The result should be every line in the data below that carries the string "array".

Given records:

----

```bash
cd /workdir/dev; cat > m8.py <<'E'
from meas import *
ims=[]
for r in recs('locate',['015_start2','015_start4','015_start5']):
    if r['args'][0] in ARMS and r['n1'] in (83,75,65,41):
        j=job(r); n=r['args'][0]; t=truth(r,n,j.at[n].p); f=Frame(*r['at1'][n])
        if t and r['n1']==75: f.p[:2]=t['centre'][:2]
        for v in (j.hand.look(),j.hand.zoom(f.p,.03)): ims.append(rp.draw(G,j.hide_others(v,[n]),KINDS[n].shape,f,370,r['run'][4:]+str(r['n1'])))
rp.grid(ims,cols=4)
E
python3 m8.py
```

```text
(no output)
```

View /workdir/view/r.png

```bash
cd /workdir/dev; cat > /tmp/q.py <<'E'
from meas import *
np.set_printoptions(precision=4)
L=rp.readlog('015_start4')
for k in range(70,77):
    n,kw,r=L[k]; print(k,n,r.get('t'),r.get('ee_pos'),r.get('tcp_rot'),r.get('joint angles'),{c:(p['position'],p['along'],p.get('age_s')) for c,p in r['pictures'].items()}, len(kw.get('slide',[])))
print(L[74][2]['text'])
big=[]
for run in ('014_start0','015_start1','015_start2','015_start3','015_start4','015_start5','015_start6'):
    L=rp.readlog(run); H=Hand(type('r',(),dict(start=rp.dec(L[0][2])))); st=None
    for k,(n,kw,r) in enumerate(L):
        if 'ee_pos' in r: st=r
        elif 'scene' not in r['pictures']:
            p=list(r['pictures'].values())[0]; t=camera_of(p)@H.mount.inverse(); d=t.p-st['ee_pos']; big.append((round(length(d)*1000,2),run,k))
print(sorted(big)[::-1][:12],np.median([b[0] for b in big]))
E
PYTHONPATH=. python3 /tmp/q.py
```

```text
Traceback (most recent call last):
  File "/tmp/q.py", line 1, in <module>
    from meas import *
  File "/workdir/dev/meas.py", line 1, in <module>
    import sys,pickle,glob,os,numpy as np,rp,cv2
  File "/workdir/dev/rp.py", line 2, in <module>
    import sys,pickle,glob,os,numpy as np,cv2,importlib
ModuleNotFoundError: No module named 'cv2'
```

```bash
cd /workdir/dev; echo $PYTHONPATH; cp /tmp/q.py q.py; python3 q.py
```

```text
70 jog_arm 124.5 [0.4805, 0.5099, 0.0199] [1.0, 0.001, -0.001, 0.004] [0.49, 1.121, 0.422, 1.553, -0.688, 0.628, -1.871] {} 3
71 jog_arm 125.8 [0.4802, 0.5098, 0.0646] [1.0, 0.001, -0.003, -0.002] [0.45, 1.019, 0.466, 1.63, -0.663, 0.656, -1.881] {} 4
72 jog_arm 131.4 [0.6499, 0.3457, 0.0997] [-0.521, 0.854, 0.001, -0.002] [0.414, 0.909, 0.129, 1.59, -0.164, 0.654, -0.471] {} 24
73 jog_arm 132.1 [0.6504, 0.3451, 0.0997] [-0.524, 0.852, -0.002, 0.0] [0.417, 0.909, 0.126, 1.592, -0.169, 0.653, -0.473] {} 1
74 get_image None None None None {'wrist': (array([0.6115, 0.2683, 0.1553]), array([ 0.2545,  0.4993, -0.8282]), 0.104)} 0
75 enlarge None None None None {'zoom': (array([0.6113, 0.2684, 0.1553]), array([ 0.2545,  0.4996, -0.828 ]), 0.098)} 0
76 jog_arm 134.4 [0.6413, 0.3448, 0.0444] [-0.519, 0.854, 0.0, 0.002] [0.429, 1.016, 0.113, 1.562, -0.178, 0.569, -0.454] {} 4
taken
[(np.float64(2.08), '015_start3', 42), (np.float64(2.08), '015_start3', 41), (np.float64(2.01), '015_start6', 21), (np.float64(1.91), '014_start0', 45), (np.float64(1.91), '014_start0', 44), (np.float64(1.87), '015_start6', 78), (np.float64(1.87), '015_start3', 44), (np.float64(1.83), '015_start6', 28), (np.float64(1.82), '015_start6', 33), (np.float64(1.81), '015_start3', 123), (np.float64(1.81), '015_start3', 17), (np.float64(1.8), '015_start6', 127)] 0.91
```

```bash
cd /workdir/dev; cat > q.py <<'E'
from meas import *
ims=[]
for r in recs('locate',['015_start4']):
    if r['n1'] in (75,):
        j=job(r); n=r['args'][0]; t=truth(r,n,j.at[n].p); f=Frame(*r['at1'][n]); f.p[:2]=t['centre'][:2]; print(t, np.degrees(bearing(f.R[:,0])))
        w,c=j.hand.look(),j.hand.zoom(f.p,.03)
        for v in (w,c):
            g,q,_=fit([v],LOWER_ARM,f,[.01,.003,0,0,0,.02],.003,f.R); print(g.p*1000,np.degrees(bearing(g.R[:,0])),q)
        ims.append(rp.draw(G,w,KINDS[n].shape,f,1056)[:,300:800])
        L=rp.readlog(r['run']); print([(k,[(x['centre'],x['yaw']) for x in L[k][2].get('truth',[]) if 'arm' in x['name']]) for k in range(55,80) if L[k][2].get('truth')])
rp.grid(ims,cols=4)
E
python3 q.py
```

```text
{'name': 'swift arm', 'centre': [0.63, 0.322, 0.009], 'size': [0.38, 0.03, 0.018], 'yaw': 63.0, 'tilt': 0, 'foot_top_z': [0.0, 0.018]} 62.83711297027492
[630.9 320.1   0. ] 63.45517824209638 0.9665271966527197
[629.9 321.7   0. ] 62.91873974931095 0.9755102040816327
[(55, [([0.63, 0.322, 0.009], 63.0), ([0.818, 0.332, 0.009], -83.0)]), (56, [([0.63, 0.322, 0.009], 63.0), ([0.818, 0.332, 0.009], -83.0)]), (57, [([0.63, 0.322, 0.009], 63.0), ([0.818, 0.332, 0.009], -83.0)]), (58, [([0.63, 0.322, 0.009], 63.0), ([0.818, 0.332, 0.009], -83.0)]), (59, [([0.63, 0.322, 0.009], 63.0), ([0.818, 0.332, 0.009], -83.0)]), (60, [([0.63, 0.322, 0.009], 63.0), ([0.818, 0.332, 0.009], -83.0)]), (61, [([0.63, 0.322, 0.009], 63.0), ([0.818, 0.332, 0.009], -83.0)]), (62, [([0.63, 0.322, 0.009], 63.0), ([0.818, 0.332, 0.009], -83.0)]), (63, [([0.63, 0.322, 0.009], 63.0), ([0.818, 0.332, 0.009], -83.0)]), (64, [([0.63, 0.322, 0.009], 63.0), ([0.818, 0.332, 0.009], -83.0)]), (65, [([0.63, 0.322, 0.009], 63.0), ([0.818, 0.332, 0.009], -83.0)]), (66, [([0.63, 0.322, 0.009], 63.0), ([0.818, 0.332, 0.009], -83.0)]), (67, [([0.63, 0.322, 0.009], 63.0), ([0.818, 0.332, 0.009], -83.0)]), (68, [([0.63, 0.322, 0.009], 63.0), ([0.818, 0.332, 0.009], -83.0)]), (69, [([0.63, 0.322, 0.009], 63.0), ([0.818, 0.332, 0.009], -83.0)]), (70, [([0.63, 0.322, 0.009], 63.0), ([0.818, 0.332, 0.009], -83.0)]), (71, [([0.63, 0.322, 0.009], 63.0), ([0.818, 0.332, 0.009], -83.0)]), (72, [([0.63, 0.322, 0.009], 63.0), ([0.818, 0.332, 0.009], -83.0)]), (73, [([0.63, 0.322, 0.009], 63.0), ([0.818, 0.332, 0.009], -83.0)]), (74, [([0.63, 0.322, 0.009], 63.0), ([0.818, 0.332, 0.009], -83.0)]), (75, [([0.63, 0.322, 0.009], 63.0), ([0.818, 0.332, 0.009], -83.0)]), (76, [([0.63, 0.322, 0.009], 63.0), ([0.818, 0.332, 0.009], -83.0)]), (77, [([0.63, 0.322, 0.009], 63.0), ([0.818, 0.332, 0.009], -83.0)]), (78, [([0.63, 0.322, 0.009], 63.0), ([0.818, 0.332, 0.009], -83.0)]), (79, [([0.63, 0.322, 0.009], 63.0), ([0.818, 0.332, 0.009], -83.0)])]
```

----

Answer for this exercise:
74 get_image None None None None {'wrist': (array([0.6115, 0.2683, 0.1553]), array([ 0.2545,  0.4993, -0.8282]), 0.104)} 0
75 enlarge None None None None {'zoom': (array([0.6113, 0.2684, 0.1553]), array([ 0.2545,  0.4996, -0.828 ]), 0.098)} 0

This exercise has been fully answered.